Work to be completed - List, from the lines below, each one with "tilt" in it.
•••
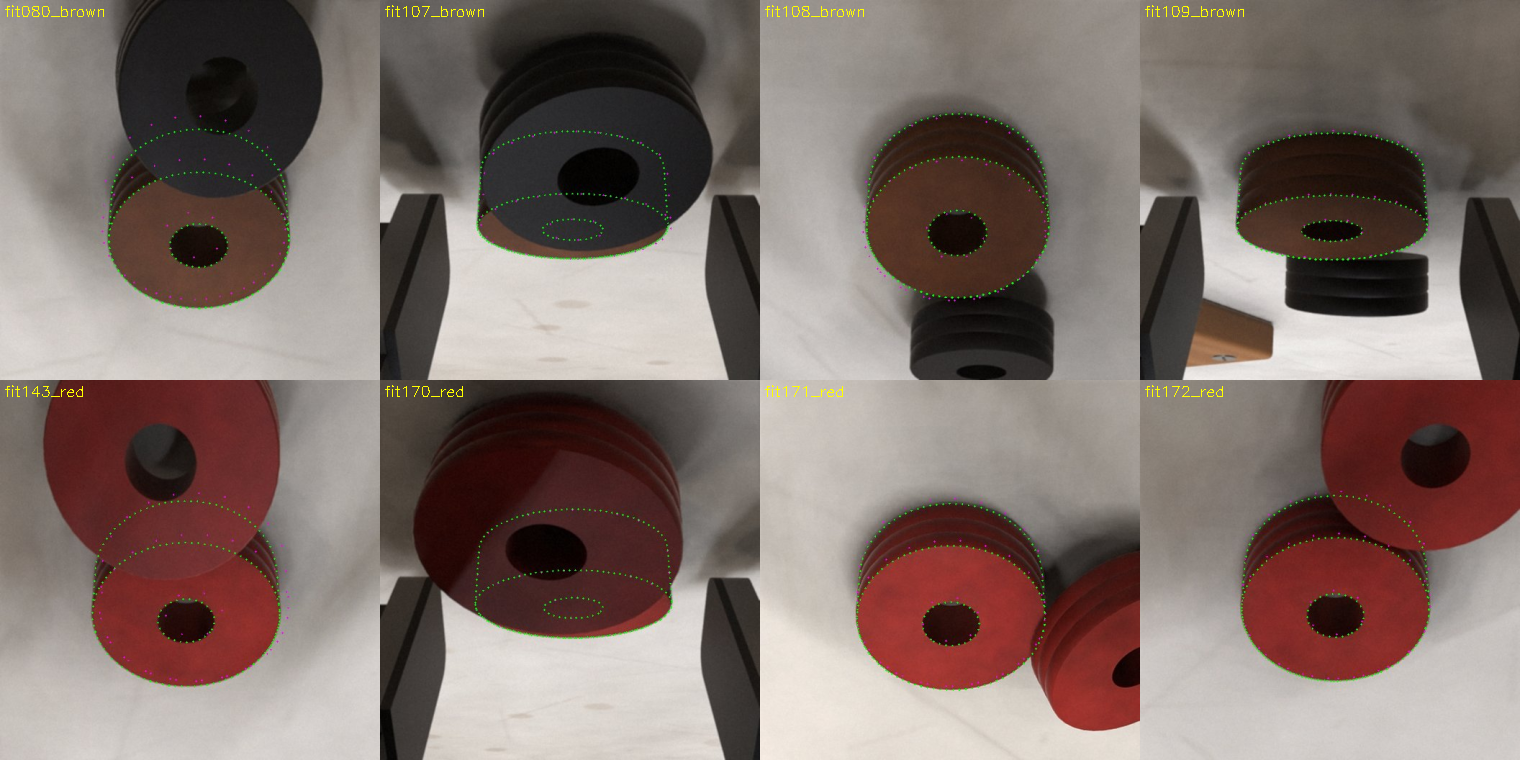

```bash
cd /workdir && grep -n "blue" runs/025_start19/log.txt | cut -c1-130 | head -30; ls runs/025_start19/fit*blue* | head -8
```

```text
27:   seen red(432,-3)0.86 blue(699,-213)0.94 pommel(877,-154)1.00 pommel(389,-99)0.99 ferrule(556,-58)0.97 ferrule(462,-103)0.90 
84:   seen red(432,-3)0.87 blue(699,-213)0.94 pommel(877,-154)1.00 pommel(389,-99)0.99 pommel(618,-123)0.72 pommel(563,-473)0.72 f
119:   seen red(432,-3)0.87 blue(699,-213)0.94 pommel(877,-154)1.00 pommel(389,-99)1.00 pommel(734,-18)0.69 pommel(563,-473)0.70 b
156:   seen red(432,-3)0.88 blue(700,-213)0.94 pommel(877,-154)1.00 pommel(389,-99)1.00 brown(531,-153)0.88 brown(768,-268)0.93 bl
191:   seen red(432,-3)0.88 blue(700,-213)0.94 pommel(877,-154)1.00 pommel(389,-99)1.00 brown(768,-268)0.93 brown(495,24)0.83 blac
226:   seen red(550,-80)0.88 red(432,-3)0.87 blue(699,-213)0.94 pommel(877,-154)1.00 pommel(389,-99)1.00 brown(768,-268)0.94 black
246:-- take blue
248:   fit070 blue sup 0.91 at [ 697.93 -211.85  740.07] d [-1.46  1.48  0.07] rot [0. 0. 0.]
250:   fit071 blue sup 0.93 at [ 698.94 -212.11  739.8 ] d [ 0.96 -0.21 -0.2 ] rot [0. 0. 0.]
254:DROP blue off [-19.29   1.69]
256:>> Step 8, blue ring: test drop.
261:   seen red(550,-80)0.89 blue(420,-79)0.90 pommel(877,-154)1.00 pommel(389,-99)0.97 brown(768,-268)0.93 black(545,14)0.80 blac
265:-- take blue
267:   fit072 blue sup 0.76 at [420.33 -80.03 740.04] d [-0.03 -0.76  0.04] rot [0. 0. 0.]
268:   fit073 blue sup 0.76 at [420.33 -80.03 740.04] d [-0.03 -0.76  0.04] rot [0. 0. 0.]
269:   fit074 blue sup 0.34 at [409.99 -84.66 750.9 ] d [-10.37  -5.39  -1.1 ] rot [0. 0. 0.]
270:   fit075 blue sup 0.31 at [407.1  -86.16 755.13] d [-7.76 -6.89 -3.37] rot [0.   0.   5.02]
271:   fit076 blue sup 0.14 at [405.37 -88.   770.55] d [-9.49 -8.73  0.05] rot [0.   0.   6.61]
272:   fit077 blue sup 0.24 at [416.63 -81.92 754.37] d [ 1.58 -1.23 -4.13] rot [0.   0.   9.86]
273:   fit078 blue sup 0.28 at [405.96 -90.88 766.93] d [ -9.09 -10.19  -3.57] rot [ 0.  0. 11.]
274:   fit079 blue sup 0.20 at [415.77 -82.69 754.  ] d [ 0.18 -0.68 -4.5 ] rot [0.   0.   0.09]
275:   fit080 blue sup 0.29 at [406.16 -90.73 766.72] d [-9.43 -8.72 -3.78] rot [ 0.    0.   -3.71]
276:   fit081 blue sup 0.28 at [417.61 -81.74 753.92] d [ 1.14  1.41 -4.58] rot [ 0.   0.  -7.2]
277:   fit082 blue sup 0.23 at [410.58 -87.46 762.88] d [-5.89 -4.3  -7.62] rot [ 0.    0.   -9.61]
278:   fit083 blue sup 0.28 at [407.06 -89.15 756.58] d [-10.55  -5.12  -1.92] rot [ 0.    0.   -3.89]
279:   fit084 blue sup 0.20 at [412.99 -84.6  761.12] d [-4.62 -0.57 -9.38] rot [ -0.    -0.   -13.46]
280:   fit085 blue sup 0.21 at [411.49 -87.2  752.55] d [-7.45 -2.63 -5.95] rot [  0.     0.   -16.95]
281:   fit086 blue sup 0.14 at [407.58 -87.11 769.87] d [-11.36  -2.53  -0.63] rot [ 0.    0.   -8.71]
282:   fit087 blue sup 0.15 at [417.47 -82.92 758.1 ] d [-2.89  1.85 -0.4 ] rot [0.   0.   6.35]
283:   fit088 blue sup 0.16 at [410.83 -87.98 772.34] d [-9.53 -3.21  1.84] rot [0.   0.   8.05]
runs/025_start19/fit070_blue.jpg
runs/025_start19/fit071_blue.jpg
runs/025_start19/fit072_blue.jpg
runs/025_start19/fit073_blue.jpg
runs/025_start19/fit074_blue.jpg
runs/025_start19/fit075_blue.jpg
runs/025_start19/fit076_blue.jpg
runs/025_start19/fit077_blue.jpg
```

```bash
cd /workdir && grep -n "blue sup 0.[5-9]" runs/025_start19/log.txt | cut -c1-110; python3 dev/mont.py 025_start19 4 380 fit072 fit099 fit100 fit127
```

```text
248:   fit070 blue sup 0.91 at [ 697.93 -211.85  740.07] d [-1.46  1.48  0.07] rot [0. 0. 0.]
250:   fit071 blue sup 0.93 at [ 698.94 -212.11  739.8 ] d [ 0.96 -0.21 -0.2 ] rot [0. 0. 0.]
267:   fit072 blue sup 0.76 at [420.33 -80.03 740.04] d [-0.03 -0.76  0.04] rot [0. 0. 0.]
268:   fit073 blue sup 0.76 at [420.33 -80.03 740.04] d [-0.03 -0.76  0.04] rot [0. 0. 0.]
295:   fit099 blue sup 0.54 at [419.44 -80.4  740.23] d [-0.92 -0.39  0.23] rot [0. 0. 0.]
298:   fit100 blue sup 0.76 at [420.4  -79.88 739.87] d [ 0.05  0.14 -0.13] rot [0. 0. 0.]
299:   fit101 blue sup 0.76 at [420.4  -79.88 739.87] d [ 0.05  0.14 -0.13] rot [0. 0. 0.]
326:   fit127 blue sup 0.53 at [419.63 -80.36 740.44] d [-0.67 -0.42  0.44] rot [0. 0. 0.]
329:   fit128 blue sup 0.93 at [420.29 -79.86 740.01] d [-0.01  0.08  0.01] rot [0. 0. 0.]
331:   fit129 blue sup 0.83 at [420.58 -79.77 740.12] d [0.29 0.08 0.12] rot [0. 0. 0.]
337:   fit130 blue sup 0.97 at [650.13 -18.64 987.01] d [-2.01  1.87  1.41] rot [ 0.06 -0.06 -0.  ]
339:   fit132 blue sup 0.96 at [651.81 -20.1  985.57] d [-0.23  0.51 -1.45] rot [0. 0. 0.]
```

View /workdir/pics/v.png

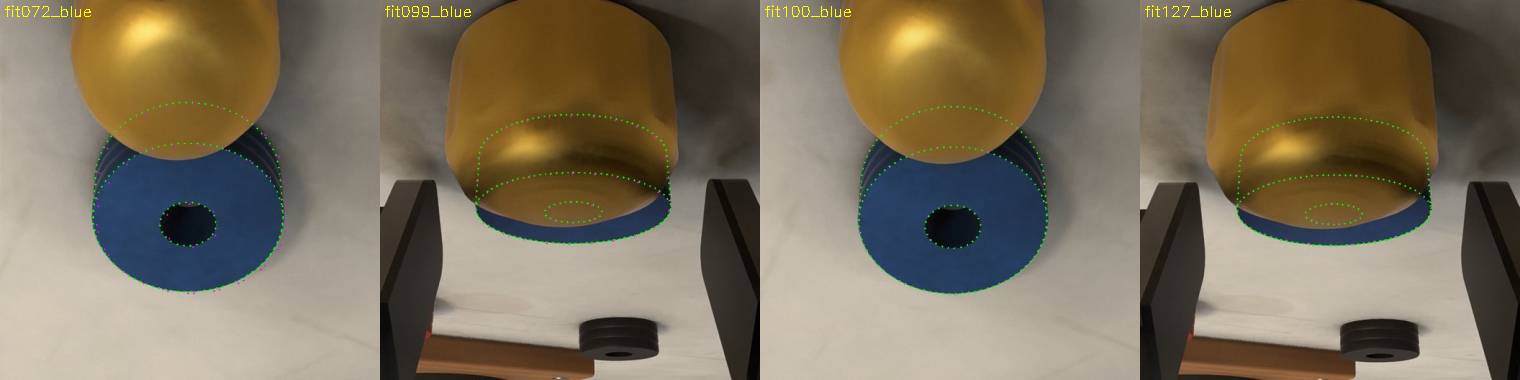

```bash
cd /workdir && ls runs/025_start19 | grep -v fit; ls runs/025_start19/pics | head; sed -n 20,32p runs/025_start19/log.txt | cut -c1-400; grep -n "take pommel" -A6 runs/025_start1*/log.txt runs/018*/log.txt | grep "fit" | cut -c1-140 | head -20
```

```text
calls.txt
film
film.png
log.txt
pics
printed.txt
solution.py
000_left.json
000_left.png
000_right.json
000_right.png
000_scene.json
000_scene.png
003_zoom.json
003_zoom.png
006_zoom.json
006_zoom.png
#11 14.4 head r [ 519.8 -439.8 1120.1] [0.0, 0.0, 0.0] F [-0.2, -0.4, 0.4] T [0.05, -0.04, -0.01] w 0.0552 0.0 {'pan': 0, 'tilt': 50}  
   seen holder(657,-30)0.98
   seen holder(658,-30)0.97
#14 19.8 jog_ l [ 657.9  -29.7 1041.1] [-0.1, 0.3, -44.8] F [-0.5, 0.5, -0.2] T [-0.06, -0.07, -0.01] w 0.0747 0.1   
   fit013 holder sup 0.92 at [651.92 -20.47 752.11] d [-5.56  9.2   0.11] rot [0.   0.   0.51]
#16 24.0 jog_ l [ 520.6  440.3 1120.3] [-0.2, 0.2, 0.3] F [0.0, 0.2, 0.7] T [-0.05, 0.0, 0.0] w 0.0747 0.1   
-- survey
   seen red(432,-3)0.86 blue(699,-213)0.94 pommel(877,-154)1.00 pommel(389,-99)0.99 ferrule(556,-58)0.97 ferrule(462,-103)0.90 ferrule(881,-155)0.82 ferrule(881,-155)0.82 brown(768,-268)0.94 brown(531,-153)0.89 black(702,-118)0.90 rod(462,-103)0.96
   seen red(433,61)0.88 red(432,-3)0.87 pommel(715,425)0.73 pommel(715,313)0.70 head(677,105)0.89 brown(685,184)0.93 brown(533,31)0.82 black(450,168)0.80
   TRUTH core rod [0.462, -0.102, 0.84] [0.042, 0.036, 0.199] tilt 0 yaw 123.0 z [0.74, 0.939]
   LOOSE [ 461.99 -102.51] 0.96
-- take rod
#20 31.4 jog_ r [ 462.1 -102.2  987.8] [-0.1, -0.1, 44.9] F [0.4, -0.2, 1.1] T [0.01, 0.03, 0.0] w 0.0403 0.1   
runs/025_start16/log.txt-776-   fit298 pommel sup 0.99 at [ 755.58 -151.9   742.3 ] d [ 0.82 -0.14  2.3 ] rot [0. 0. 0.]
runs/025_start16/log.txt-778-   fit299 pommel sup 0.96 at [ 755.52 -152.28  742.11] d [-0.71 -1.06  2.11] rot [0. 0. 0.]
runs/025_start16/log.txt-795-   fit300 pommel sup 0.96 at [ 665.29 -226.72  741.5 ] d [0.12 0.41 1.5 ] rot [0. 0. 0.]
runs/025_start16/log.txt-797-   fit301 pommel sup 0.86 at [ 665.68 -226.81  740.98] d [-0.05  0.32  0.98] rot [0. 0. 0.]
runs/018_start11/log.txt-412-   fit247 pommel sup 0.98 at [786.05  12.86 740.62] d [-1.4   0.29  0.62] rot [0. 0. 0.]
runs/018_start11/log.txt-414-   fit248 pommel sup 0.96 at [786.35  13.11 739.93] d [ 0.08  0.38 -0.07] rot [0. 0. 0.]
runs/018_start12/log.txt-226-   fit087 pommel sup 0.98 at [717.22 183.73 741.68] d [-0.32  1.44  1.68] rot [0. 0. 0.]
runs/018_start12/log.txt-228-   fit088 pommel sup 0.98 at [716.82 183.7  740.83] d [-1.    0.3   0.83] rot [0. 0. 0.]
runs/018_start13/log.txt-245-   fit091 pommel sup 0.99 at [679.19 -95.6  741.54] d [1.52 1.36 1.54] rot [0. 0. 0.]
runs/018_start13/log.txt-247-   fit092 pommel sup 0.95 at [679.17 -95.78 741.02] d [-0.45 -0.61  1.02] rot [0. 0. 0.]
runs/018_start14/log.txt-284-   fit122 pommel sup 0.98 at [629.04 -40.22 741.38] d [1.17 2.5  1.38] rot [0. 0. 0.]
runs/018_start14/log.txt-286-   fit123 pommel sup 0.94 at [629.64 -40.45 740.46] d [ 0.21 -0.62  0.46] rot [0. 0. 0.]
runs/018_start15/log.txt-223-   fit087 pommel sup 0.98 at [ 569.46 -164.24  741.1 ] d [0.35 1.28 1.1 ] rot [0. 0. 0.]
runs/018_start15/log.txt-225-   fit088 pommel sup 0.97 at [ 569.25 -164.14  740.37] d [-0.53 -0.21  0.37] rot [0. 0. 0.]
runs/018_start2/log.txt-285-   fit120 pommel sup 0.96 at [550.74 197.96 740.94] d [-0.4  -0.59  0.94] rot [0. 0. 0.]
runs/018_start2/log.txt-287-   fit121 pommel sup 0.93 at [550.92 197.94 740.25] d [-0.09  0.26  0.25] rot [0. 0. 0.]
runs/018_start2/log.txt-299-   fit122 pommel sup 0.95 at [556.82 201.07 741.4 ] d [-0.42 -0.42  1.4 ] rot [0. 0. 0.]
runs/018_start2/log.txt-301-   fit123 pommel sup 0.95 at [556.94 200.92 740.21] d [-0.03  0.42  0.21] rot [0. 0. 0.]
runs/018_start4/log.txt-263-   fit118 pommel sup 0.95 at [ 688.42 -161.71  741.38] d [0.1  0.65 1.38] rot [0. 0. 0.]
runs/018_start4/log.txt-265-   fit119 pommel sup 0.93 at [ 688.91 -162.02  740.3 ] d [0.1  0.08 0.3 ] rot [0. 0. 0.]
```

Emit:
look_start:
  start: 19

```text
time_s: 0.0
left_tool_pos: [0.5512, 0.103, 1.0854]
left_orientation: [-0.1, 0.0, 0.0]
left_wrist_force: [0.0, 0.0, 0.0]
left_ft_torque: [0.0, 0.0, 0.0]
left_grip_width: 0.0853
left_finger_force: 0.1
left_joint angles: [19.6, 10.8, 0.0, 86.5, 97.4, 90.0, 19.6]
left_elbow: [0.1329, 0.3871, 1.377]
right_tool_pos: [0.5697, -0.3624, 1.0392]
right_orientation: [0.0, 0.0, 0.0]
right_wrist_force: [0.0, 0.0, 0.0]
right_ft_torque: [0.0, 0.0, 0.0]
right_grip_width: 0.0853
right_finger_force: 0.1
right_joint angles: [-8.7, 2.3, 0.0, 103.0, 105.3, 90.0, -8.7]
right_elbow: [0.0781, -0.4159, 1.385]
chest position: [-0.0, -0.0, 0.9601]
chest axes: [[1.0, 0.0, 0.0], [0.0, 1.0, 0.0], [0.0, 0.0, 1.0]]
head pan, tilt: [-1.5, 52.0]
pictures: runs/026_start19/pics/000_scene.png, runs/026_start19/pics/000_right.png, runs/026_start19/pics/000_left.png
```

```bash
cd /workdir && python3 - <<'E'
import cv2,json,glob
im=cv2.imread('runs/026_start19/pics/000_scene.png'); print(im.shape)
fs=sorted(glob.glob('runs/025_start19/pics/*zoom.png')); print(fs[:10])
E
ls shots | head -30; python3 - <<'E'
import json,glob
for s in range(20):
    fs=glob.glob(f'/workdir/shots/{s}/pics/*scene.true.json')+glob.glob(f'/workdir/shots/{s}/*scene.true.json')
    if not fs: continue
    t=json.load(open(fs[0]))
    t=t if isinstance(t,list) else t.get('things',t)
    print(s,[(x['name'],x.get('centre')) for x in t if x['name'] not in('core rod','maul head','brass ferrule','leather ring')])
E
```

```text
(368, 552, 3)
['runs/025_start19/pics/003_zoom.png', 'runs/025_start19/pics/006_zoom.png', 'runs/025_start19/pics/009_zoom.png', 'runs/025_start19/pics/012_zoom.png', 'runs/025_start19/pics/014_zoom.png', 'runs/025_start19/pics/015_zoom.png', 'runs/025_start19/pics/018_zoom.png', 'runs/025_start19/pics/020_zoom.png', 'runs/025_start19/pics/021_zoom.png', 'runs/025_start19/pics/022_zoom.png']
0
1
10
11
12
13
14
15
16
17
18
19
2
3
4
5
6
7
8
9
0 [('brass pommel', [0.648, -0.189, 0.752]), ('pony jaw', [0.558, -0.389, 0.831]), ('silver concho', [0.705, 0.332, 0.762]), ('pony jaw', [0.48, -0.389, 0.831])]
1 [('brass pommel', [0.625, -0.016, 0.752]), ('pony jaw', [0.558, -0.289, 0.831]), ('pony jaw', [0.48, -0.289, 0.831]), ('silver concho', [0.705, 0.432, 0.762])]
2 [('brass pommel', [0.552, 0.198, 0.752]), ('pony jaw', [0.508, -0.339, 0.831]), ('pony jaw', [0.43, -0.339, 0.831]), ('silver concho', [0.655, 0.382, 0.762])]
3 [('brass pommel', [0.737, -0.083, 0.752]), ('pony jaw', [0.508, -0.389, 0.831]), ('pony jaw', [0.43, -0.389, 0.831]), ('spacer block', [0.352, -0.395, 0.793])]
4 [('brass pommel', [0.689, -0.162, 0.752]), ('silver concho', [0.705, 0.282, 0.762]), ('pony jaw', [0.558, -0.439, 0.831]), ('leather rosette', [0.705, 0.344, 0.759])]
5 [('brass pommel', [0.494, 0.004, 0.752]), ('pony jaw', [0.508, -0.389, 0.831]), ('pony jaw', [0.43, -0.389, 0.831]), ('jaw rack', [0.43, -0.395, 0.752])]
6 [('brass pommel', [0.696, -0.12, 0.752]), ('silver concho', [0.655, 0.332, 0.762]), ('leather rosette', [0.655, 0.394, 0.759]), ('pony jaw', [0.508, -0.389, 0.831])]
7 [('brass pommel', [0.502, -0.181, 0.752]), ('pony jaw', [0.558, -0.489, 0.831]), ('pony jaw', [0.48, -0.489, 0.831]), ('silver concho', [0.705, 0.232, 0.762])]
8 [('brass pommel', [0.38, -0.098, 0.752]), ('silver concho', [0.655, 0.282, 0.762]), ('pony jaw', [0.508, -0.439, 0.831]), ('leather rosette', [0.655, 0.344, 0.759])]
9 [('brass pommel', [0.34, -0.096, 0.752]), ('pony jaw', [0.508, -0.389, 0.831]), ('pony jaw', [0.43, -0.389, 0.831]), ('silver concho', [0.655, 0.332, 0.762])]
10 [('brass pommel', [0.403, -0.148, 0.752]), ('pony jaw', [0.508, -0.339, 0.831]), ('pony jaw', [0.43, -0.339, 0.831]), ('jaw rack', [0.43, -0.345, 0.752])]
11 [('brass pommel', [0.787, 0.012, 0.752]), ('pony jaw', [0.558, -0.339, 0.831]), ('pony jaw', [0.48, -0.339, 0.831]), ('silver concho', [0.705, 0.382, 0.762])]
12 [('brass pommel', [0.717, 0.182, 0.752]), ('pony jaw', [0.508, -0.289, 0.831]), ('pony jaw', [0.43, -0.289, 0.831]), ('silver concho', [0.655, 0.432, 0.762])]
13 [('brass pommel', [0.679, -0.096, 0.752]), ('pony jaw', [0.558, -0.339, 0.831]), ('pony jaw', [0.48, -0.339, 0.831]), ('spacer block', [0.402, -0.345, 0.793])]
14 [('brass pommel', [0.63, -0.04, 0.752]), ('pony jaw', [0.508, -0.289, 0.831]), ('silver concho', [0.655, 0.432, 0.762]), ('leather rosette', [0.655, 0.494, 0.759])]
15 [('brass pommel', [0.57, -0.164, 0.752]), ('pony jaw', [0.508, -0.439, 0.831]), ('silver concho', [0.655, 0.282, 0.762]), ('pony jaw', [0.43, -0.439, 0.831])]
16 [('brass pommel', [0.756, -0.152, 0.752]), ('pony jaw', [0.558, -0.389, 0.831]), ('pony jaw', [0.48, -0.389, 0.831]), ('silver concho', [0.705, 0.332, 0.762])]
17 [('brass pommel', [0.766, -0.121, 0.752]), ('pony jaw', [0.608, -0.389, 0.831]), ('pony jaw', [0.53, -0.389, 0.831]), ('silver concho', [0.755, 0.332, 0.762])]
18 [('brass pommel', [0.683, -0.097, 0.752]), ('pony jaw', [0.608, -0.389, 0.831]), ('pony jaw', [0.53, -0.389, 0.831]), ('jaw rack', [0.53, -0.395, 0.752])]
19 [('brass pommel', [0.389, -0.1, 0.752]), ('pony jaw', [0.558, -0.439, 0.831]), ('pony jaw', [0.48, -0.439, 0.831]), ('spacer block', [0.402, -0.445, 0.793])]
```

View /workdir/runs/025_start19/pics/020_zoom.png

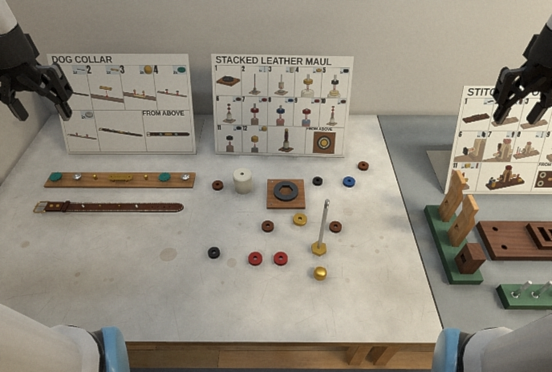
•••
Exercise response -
#11 14.4 head r [ 519.8 -439.8 1120.1] [0.0, 0.0, 0.0] F [-0.2, -0.4, 0.4] T [0.05, -0.04, -0.01] w 0.0552 0.0 {'pan': 0, 'tilt': 50}  
   TRUTH core rod [0.462, -0.102, 0.84] [0.042, 0.036, 0.199] tilt 0 yaw 123.0 z [0.74, 0.939]
head pan, tilt: [-1.5, 52.0]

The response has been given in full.